Note: This project is under active development. API, features, and documentation may change without notice.
- Incompressible and compressible single-phase flows
- Incompressible multiphase flows using the Volume of Fluid (VOF) method
- Fluid-Structure Interaction (FSI) via a partitioned ALE approach
- Heat Transfer including Conjugate Heat Transfer (CHT)
- Turbulence Modeling with support for RANS (e.g., k-ω SST and transition SST)
- Modern Foundation: Built using the C++20 standard.
- High Performance: Optimized for massive parallelism via Trilinos-STK.

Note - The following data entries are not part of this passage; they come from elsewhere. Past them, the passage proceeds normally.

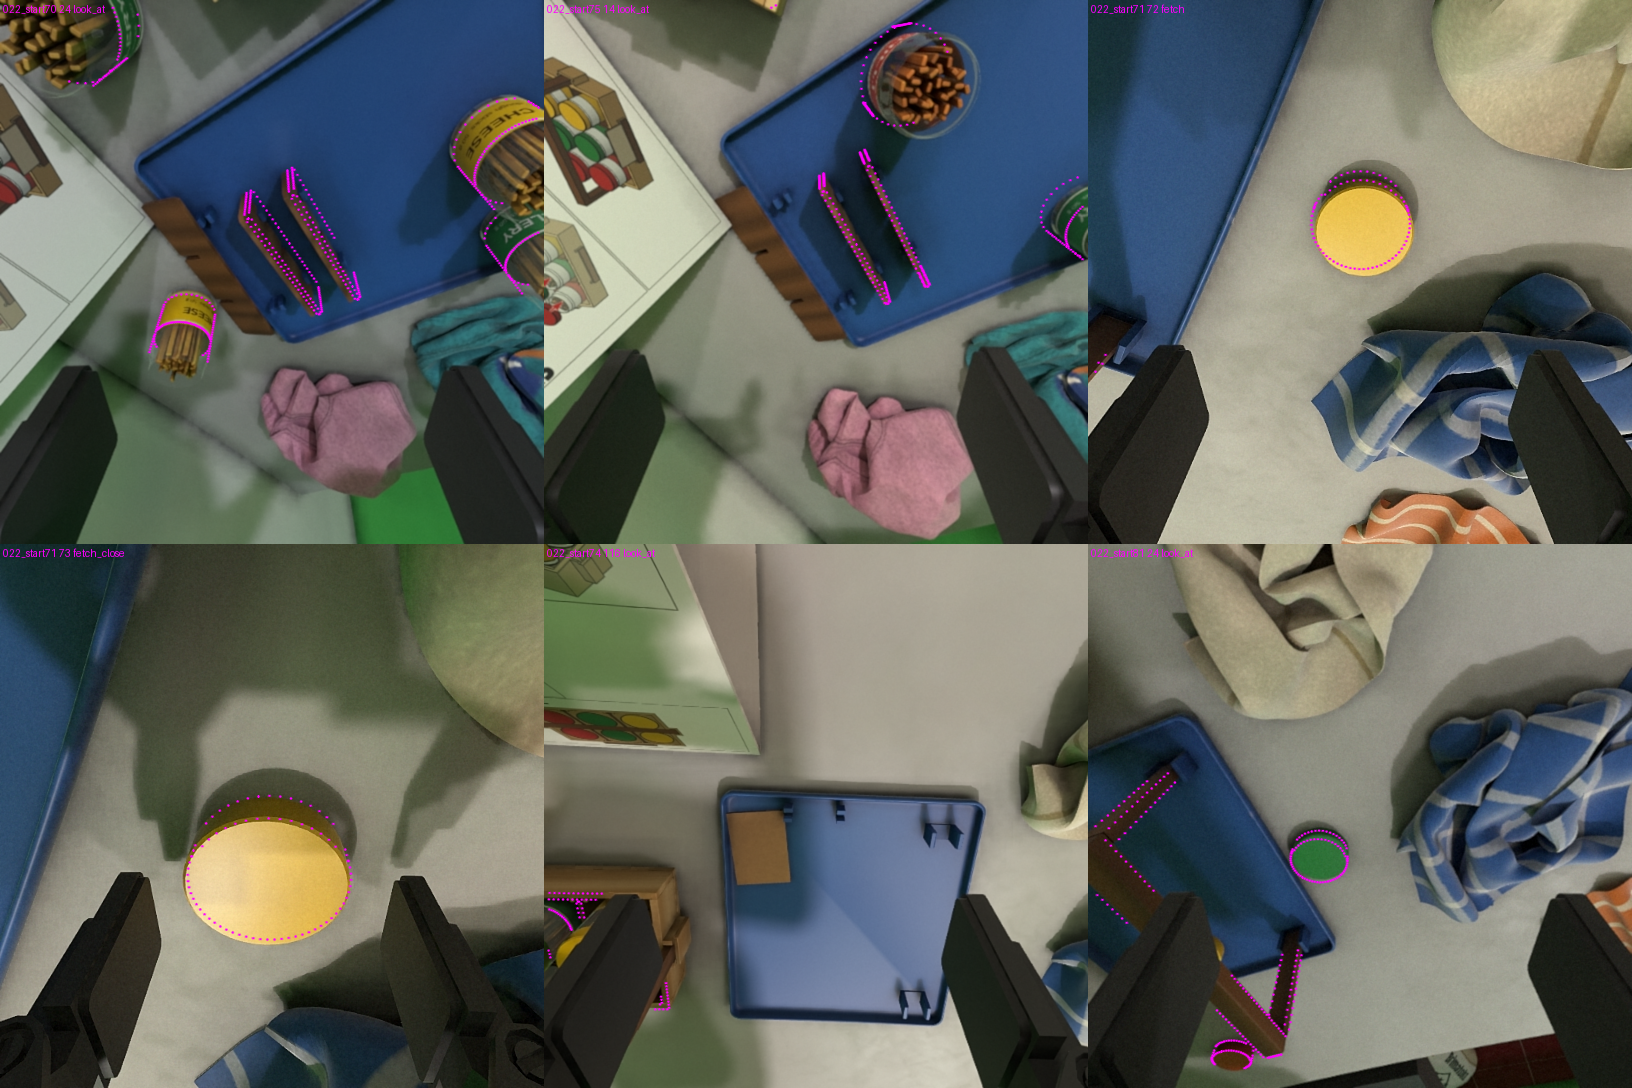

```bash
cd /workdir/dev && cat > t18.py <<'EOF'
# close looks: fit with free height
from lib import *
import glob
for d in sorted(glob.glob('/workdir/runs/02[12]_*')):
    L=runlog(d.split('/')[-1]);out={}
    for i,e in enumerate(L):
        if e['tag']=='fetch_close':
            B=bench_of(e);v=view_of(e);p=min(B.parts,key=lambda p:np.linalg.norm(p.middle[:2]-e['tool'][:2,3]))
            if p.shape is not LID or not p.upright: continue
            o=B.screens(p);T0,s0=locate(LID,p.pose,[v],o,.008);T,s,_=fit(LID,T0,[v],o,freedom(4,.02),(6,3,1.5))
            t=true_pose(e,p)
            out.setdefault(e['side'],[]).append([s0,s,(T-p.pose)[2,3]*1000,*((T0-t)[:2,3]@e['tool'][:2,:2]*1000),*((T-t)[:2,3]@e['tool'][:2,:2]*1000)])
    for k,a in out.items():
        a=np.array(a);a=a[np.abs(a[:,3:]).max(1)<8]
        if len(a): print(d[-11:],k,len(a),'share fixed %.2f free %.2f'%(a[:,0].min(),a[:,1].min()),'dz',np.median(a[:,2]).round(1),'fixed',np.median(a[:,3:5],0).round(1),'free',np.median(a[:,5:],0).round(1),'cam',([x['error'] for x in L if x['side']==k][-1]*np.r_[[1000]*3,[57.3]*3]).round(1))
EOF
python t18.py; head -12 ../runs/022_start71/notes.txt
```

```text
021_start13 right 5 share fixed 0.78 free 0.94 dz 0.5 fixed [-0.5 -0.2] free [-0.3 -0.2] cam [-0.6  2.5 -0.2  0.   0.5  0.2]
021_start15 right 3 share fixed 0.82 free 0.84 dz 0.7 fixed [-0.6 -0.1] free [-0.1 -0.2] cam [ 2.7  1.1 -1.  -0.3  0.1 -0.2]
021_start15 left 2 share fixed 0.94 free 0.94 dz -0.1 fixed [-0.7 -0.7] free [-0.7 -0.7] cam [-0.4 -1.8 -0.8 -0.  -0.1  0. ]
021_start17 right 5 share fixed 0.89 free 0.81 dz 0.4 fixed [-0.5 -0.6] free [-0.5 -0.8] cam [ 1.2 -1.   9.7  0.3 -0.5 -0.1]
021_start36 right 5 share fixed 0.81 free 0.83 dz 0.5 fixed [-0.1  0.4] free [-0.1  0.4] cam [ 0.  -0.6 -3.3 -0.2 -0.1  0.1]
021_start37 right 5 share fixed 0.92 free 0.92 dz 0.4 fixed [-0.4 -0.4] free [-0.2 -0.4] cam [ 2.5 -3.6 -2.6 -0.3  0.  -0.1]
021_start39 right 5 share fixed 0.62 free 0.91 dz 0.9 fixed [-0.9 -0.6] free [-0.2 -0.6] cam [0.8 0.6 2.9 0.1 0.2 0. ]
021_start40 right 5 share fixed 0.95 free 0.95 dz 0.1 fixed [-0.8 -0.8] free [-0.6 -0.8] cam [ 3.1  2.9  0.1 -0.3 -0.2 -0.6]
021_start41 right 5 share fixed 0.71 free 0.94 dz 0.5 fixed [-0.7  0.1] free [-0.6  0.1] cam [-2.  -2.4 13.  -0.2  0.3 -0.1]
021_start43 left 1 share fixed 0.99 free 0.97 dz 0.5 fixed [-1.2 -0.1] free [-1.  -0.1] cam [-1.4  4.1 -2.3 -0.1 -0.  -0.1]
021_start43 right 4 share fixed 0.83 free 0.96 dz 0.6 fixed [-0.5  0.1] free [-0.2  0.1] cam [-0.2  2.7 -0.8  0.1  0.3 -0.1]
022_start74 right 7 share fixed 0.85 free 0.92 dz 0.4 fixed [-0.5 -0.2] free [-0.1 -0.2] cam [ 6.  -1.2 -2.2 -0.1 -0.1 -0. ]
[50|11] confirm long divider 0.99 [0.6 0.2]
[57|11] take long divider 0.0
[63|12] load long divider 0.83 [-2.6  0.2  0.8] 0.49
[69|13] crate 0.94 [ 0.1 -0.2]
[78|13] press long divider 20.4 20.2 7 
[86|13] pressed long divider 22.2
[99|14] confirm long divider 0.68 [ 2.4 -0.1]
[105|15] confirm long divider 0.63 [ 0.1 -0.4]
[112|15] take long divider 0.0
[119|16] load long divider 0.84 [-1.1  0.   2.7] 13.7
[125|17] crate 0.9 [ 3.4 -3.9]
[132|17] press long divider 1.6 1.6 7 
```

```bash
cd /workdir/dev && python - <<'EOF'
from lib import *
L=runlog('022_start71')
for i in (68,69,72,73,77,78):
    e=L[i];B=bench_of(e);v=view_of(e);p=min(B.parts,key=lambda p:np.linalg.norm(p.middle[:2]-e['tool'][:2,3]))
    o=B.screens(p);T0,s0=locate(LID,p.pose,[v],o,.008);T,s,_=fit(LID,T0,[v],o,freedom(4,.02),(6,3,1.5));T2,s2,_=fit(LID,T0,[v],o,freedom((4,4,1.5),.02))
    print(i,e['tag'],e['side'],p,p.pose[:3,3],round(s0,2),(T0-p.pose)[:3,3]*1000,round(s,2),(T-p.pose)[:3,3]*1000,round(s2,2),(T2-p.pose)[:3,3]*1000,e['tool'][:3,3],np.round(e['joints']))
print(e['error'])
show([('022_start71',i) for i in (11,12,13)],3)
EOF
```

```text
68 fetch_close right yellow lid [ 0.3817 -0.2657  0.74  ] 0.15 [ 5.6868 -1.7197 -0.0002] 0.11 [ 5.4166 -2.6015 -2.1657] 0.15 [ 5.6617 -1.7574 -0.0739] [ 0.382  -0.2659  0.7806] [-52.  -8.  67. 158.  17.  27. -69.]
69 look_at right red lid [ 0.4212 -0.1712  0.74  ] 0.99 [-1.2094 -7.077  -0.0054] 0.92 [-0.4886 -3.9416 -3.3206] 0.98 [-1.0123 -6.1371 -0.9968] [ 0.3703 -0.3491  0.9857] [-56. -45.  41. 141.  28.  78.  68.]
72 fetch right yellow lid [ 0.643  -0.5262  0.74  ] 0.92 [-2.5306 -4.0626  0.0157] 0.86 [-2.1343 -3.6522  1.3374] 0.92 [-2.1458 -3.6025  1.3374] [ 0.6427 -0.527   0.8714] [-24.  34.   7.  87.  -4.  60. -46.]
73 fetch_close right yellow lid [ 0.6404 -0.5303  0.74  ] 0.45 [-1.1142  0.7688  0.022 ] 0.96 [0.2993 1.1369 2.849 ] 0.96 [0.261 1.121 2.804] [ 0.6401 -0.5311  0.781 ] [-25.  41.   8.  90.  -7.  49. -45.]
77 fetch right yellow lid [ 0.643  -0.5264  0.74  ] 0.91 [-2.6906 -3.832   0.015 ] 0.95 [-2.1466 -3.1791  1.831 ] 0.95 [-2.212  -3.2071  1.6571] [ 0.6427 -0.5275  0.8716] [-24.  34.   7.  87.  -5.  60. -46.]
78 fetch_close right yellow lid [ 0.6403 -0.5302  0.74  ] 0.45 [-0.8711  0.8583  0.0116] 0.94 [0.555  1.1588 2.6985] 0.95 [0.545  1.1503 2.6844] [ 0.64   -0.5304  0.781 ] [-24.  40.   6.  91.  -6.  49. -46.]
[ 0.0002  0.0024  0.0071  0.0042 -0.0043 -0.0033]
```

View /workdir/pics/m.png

A Theory Guide covering the mathematical foundations of OpenAccel is
available in docs/theory/ and bundled with releases.
The guide is automatically compiled to PDF on every commit via GitHub Actions. To get the latest PDF:
- Go to the Actions tab of this repository.
- Open the most recent Build Theory Guide workflow run.
- Download the
theory-guide-pdfartifact.
Topics covered include governing equations, turbulence models (k-ε, k-ω SST, Transition SST), heat transfer, mesh deformation (ALE/displacement diffusion), free surface flow (VoF + FCT/cMULES), and discretisation schemes.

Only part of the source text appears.